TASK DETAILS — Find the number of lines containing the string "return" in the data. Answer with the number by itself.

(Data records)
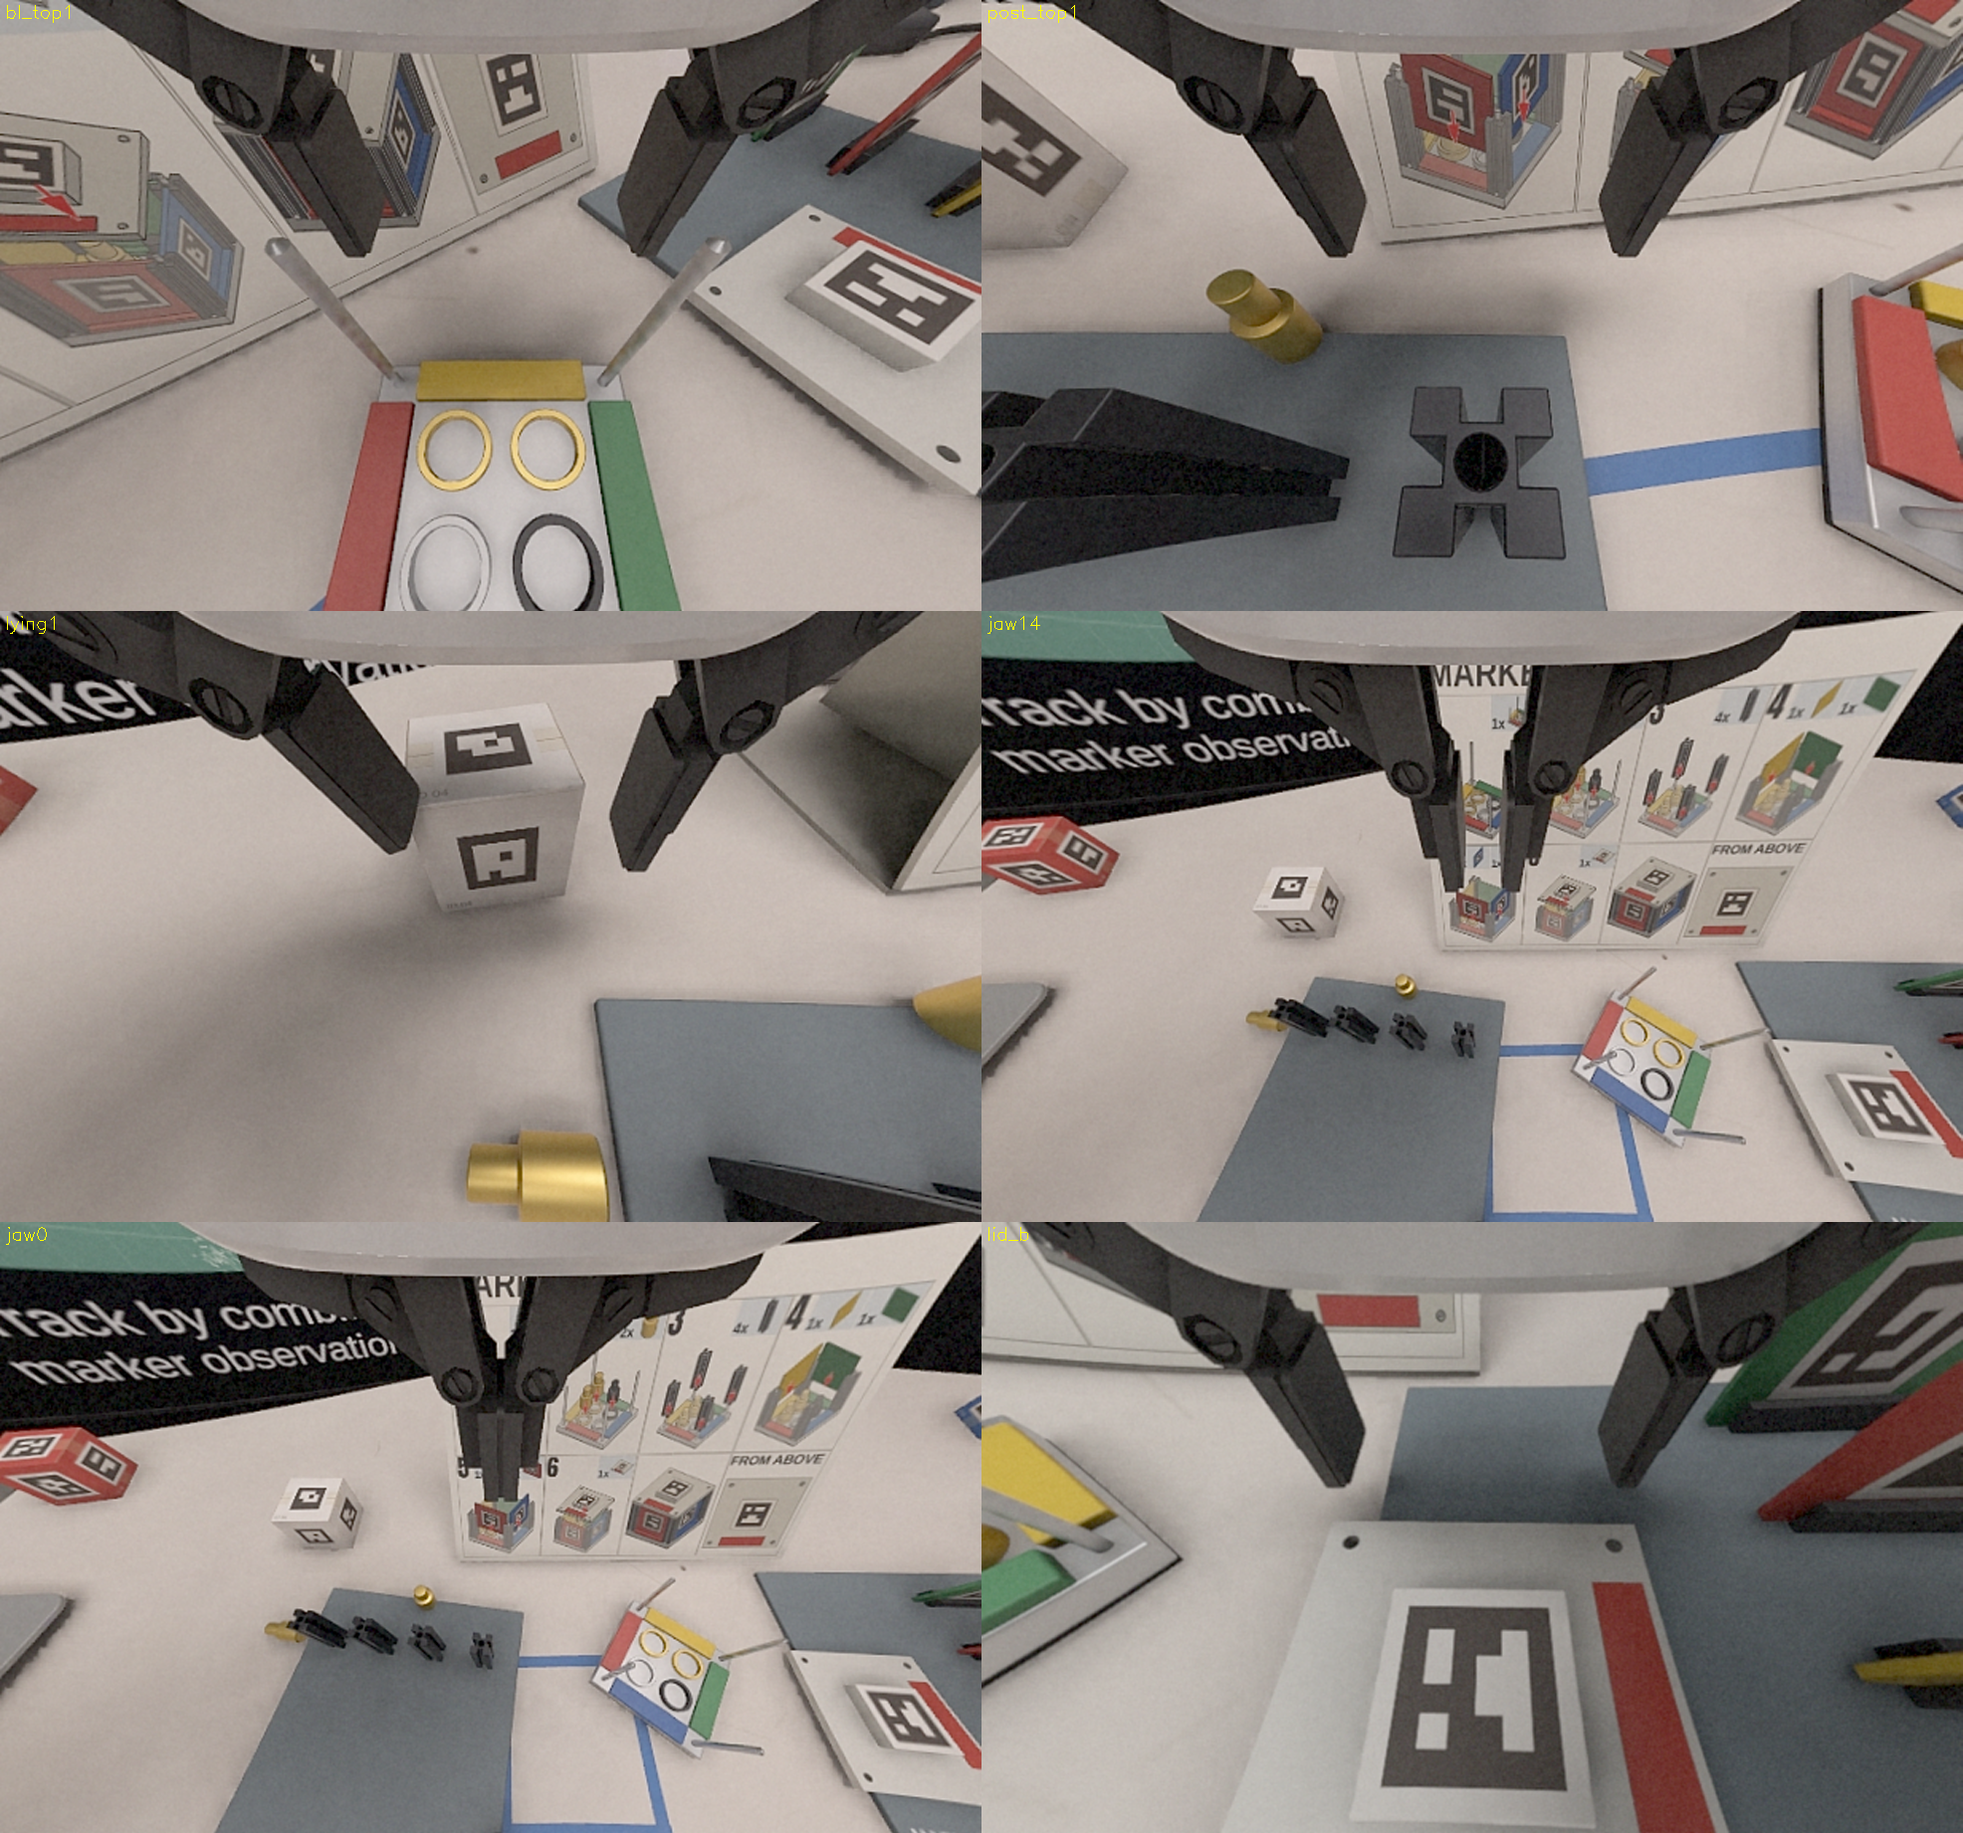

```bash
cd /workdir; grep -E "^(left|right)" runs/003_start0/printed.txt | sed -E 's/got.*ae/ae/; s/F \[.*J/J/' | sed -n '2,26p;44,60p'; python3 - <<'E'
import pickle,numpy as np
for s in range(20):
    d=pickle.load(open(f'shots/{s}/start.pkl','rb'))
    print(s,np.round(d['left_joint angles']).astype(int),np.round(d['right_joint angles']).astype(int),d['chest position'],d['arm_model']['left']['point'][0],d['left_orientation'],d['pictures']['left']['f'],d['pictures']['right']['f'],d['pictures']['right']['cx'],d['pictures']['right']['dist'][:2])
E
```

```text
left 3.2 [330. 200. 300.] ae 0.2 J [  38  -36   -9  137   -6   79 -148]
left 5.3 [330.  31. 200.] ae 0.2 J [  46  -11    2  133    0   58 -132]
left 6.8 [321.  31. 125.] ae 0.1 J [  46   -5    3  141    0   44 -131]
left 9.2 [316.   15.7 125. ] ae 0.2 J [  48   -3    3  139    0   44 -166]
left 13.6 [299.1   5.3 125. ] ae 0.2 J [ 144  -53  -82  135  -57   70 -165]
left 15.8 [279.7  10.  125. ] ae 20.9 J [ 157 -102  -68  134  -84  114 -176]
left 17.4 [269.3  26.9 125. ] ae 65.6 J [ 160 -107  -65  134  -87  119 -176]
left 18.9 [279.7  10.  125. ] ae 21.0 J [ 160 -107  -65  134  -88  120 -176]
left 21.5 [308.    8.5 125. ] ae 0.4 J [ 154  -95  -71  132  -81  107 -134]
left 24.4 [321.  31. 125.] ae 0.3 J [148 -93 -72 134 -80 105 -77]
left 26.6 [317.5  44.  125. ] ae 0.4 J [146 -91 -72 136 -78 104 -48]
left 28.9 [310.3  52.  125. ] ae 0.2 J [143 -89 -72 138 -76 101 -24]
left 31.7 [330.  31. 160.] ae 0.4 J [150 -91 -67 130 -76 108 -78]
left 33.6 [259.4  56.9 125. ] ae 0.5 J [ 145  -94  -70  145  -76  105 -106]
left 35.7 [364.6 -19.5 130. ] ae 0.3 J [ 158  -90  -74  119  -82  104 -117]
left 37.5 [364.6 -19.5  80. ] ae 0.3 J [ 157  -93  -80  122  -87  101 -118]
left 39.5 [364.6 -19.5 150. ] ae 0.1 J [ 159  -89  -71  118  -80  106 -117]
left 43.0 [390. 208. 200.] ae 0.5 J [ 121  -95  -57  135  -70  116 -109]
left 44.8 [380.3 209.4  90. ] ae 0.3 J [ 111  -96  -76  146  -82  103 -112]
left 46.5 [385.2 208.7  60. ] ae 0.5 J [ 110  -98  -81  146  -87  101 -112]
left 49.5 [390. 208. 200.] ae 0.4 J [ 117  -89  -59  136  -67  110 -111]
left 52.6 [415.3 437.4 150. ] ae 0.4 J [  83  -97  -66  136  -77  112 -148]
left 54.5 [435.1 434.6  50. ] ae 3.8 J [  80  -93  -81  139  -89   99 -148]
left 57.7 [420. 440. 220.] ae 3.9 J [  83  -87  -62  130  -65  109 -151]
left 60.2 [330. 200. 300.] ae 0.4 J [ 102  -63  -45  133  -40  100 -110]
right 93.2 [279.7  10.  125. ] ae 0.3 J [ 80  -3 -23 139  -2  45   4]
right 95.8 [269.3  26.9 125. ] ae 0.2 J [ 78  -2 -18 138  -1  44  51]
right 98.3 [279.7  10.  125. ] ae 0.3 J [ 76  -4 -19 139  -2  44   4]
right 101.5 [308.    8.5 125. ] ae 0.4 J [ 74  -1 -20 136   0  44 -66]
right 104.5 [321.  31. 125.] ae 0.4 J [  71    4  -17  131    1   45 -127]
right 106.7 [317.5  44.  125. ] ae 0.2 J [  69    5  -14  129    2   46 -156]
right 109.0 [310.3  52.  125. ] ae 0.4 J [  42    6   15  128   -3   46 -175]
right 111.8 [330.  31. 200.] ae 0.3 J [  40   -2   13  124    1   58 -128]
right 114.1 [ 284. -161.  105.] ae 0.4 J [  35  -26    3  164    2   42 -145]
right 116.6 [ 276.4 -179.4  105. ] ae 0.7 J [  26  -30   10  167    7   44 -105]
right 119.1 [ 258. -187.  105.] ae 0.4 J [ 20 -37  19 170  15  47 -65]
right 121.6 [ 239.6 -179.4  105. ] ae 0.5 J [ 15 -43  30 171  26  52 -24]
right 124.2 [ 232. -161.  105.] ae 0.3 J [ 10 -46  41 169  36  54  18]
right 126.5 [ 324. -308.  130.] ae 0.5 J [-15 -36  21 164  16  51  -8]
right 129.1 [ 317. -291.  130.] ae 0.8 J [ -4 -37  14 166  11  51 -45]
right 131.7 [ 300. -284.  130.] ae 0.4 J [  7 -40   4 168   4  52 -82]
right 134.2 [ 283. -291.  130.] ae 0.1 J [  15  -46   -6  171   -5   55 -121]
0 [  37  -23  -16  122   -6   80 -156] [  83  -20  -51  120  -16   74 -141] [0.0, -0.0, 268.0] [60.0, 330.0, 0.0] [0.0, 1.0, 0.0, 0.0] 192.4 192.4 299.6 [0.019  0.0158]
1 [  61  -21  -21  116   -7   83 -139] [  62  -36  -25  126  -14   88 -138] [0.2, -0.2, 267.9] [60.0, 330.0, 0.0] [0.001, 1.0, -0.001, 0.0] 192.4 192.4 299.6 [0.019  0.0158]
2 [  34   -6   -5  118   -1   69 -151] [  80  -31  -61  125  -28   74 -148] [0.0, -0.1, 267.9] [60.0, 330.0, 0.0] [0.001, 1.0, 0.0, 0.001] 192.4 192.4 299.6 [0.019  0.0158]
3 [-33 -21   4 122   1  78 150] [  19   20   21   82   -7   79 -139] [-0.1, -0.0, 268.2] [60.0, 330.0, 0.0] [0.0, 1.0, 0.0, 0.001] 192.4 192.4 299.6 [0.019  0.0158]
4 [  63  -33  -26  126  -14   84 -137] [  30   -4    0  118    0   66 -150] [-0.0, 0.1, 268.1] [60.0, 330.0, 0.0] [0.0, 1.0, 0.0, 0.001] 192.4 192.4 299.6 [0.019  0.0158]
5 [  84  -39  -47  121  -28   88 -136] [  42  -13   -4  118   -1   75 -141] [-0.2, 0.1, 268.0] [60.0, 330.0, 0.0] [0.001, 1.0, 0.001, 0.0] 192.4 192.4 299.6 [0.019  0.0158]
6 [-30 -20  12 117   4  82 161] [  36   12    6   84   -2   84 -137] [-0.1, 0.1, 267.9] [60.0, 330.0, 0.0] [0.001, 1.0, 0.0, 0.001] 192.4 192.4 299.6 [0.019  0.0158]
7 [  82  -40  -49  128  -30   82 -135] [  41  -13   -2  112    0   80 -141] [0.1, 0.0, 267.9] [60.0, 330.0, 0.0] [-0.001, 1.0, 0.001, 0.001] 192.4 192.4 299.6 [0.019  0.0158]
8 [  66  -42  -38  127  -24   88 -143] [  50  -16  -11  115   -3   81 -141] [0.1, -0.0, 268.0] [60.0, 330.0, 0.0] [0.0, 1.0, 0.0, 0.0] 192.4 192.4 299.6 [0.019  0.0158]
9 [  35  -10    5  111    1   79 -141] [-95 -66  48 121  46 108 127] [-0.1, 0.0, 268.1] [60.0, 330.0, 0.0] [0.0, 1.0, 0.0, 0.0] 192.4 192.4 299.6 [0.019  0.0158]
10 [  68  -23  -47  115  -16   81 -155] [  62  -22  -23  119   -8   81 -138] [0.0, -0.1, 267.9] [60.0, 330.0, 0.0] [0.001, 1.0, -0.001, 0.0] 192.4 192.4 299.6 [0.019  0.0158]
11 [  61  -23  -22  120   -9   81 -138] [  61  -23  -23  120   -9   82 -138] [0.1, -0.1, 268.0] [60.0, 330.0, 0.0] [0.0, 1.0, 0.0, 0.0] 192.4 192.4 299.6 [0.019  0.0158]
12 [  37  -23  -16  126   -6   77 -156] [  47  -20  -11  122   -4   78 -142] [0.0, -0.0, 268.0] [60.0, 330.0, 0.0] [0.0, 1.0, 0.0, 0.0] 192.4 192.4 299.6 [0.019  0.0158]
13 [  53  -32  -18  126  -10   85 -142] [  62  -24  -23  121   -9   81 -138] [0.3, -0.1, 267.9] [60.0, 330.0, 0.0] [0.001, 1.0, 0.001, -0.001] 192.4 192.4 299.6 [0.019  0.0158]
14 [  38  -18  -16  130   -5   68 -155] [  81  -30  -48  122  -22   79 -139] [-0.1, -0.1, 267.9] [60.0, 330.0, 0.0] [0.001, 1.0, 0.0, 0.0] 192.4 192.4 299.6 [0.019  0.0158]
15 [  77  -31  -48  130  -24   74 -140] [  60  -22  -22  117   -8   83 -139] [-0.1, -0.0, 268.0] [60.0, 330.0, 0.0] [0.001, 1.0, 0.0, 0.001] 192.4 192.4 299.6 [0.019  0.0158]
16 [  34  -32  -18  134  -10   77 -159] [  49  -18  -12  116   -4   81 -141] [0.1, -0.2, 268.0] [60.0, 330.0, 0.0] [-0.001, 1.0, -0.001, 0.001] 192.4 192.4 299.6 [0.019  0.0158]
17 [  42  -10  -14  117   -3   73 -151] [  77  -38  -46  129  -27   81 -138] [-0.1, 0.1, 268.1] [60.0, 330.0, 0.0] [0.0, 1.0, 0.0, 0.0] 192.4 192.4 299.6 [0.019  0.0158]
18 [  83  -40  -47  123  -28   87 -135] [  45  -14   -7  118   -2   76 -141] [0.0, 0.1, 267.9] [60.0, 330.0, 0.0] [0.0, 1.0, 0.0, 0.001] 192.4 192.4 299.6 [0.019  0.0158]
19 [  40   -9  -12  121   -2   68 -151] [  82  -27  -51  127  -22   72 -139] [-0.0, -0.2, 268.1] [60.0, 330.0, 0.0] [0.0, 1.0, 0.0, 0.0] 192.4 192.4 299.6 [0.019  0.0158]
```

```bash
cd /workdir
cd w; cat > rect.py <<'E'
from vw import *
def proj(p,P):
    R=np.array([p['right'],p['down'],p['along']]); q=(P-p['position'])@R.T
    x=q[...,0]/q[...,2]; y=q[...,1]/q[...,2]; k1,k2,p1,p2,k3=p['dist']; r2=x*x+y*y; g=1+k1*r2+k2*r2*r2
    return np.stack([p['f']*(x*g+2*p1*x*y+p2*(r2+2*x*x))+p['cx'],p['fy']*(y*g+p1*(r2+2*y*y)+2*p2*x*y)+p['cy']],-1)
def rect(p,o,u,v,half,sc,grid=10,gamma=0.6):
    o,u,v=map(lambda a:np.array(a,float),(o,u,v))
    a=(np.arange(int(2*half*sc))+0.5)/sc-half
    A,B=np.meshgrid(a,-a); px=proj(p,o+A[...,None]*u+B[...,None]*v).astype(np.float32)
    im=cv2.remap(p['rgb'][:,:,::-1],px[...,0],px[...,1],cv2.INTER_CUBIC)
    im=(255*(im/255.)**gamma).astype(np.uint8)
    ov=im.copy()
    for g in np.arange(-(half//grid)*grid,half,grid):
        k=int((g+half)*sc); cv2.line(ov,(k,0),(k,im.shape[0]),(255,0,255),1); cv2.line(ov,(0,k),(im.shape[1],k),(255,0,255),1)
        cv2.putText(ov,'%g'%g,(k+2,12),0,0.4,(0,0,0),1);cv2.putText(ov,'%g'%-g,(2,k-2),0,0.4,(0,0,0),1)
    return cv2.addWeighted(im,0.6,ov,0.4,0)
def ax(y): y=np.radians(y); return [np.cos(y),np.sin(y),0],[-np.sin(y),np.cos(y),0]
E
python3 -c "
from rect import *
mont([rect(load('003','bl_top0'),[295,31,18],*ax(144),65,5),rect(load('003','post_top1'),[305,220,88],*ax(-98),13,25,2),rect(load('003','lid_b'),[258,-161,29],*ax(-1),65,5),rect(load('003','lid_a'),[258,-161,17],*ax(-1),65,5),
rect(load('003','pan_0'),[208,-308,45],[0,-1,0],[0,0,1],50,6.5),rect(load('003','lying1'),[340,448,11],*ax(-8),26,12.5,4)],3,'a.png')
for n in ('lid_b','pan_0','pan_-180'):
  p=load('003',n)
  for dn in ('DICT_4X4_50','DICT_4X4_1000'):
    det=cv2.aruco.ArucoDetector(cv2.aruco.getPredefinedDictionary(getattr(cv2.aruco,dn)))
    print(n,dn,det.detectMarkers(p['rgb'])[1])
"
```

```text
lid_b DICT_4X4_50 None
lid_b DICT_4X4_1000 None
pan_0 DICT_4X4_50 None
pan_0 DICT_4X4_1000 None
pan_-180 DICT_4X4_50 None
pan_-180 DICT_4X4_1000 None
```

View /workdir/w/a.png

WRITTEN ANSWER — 3